Ban Plastic Water Bottles
“Eliminating plastic water bottles is one of the quickest and simplest ways to green your event,” according to Noelle Ferdon, senior organizer at Food and Water Watch. Serve drinking water in pitchers or at water stations, reducing your carbon footprint and the amount of waste produced. Food and Water Watch offers a resource to help you plan a bottle-free event called Free Your Event from Bottled Water. U.S. Pure Water can help organizations set up filtered water stations.
Reduce Use of Virgin Paper and Minimize Waste
Another simple step is to work with conference planners, participants and exhibitors to print all materials on 100 percent post-consumer waste (PCW) recycled paper or to provide program guides and handouts electronically.

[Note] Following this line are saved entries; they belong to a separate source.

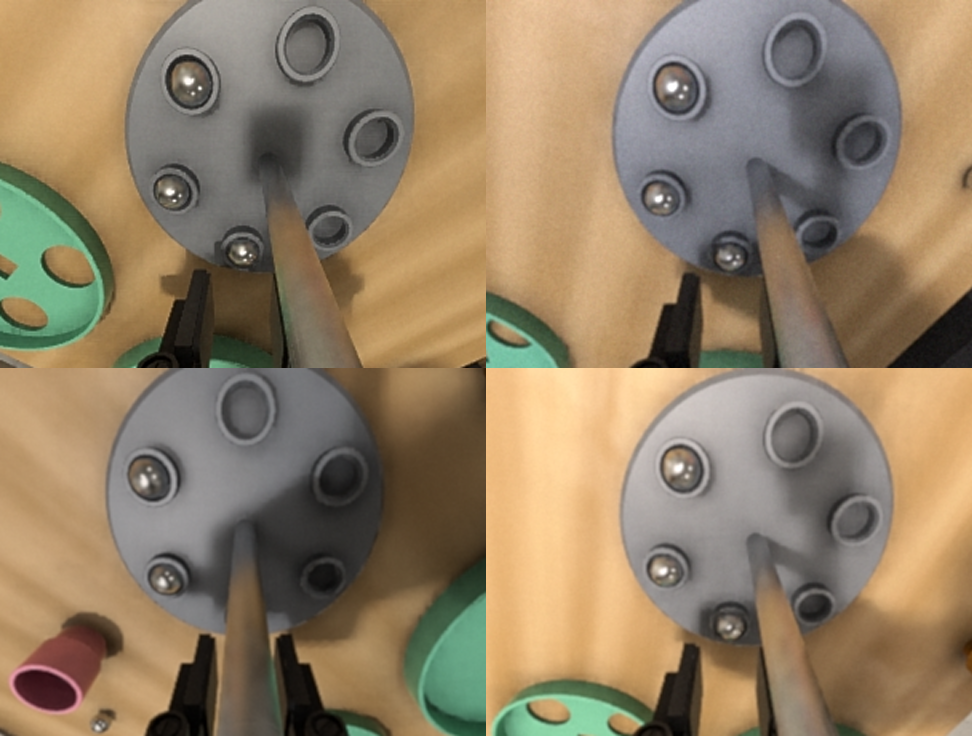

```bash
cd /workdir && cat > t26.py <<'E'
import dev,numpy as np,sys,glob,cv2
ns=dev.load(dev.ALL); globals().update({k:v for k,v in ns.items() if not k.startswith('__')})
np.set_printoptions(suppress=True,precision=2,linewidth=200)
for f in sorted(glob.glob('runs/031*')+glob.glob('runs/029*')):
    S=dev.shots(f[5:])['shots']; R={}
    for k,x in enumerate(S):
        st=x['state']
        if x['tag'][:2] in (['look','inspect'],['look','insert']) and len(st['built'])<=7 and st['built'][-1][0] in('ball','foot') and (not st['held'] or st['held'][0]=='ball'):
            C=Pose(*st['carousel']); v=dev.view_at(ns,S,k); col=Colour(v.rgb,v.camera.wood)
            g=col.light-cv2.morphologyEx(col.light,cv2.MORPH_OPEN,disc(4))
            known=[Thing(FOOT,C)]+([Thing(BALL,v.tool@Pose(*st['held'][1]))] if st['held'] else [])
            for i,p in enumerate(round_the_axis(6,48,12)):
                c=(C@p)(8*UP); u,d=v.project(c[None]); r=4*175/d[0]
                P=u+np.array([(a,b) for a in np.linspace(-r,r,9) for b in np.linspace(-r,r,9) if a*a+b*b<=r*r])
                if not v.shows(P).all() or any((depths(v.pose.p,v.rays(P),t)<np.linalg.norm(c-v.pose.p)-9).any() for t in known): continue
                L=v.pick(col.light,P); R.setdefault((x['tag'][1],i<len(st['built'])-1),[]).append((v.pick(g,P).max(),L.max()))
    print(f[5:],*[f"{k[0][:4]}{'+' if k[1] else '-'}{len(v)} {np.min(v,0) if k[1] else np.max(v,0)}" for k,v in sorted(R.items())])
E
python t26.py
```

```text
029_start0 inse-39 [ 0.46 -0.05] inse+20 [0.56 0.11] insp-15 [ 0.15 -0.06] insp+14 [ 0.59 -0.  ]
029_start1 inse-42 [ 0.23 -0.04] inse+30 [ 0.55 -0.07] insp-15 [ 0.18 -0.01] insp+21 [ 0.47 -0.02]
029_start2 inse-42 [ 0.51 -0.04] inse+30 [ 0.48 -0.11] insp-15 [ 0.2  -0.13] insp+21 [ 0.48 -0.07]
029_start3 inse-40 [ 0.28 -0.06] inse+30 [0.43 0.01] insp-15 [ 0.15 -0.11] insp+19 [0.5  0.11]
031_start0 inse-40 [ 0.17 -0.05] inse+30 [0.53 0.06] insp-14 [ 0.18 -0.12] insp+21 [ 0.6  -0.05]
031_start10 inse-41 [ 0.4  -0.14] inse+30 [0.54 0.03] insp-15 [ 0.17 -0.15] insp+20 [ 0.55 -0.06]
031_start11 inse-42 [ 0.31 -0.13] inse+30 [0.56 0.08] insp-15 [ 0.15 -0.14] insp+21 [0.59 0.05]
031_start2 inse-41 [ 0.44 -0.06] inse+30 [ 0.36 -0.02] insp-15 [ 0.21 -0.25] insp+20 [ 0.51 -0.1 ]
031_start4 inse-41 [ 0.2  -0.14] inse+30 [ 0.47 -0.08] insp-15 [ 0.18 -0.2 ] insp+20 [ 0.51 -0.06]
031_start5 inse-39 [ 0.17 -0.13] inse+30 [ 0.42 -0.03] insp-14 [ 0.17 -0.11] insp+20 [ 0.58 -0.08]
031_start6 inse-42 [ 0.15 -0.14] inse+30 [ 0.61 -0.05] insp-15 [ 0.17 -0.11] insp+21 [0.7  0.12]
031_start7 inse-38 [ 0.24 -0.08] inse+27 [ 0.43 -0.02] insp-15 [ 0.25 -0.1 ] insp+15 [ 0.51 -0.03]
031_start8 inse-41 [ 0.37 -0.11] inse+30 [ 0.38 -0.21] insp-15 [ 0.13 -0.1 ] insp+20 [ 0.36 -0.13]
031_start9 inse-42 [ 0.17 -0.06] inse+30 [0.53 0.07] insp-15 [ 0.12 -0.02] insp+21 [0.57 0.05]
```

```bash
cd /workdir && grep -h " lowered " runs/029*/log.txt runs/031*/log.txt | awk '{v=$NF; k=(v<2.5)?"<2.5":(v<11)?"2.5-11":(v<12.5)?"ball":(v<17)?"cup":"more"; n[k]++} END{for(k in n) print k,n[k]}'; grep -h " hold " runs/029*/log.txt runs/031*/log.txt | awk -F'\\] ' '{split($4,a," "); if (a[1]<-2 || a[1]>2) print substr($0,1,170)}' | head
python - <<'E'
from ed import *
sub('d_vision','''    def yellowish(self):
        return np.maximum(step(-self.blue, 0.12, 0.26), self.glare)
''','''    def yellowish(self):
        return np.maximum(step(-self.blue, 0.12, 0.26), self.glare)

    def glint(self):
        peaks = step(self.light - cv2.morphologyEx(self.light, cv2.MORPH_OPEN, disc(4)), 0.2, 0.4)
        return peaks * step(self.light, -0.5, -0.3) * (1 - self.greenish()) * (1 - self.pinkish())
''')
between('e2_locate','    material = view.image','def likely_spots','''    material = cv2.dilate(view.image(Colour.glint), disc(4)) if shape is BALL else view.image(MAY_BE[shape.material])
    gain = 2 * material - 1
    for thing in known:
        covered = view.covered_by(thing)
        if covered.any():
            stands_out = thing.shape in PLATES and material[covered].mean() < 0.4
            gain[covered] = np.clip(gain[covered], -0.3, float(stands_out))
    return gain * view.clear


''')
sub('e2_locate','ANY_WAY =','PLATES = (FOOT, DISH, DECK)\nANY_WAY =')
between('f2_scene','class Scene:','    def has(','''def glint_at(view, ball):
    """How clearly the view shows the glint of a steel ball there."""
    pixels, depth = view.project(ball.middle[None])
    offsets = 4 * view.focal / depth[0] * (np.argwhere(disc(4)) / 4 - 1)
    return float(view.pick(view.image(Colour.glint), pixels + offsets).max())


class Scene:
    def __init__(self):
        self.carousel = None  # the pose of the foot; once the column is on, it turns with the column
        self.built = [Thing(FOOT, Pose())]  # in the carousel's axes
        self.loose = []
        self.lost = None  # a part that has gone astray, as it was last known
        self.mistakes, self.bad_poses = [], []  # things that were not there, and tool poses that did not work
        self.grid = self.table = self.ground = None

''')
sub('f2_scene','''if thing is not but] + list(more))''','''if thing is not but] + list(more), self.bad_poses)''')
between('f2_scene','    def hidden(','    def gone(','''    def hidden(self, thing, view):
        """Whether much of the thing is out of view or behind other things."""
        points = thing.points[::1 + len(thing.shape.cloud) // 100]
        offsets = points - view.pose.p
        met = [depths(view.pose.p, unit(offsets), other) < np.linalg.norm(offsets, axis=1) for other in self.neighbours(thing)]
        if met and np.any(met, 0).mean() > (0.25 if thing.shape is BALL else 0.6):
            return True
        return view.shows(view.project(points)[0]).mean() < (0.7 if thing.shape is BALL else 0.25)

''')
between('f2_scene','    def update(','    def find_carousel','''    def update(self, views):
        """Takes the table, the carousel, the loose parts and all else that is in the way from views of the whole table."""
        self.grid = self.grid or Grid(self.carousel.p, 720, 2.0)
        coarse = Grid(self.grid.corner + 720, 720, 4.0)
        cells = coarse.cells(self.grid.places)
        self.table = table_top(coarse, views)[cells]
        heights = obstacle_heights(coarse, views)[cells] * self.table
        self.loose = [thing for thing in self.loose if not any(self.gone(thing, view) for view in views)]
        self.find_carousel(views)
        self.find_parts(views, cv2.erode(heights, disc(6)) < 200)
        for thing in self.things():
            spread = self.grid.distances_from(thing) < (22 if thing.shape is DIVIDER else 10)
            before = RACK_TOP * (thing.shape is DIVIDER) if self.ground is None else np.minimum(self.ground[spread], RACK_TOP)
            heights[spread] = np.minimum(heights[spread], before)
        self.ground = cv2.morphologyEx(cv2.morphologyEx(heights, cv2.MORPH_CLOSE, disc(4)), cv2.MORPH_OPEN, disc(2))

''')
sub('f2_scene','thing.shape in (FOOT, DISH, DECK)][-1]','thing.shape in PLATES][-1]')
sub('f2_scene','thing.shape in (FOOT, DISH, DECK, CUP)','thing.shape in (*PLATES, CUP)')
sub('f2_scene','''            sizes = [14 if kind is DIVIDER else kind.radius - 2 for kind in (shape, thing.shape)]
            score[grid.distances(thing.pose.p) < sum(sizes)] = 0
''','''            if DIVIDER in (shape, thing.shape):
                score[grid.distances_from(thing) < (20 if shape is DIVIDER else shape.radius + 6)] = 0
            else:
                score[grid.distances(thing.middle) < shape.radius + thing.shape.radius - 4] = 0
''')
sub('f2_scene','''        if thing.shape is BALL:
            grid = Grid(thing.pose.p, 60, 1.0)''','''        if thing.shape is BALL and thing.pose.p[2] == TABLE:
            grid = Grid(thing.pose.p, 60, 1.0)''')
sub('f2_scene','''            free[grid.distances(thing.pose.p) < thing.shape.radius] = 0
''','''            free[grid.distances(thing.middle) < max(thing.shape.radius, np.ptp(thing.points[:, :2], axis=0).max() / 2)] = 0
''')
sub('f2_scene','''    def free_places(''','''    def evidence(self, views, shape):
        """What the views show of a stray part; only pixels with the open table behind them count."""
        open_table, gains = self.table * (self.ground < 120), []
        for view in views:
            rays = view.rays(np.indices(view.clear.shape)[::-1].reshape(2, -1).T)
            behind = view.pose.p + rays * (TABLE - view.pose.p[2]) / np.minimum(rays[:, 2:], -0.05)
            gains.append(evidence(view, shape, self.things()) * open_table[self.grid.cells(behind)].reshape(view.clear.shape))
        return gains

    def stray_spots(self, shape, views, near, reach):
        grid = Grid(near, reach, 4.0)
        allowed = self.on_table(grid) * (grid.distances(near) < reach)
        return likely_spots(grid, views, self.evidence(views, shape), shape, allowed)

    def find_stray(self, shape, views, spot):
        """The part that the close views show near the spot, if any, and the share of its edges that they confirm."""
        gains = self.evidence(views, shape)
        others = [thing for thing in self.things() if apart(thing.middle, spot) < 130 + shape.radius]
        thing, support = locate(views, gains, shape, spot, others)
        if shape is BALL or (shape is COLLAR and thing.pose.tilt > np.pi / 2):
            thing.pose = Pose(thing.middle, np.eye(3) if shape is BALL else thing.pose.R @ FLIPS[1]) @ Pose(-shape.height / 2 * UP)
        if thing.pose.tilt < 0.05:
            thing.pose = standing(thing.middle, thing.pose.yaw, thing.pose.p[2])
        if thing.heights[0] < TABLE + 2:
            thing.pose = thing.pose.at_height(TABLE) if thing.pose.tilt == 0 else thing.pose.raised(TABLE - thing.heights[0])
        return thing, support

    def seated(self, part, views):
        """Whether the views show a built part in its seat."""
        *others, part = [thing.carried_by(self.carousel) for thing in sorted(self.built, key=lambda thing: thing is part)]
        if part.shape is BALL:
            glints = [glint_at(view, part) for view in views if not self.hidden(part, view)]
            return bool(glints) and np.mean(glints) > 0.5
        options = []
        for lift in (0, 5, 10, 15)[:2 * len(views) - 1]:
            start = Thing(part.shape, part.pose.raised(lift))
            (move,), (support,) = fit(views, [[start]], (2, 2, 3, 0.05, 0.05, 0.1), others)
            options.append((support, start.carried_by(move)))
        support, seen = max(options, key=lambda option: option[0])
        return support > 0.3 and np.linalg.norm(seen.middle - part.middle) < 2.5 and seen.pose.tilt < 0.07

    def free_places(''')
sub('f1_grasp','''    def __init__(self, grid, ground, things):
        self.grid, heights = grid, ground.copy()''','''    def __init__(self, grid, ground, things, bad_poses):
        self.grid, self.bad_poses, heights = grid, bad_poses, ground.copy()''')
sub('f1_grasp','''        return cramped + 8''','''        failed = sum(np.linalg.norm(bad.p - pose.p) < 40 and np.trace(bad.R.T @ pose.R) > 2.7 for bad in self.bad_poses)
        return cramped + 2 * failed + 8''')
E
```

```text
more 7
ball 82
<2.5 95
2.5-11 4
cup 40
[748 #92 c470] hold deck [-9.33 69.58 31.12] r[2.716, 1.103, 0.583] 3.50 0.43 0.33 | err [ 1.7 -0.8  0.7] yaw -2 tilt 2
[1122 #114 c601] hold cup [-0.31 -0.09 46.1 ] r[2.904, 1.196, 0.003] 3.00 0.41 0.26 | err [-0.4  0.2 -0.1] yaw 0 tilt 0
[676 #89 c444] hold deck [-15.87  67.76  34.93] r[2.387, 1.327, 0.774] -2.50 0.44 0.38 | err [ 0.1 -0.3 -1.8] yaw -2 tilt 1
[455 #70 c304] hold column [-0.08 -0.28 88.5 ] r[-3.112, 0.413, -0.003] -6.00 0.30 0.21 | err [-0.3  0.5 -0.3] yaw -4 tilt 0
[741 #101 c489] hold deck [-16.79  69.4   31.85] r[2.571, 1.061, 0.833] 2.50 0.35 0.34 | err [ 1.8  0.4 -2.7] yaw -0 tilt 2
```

To minimize waste, work with the hotel to implement an effective recycling program with well-placed receptacles and effective signage. If possible, have the waste diverted from the landfill weighed so you can track the benefits of your program.
If you really want to go for it, plan a zero waste event. By selecting a venue that provides a complete recycling and composting program, and by communicating with vendors and attendees about what materials to avoid, you can easily create a zero waste event.
Reduce your footprint even more by selecting giveaways that are non-toxic and made of recycled materials or organic cotton (see Nexus Collections Limited and Eco Imprints). Or better yet, don’t provide any giveaways, and minimize the environmental impacts associated with materials production and transport.
Eat Local and Organic
If your budget allows, another way to minimize your carbon footprint is to ask your caterer to serve organic and local food and to use reusable dishes, glasses and linens. If reusable isn’t an option, request compostable items such as utensils made out of corn starch. Avoid boxed lunches whenever possible.
I recently attended a green event whre they were using lots of plastic, but argued that since they were recycling, it was a green event. For me, that just doesn’t cut it.
Go Carbon Neutral
Once you have done everything you can do minimize your footprint, the next step is to offset your remaining footprint and make your event carbon neutral.
Based on my research, TerraPass, Carbonfund.org, Sustainable Travel International and NativeEnergy are some of the top organizations that provide event calculators and high-quality offsets. Use one of the calculators to estimate the amount of carbon dioxide created by your event and include the cost to offset the event in the registration fee or budget.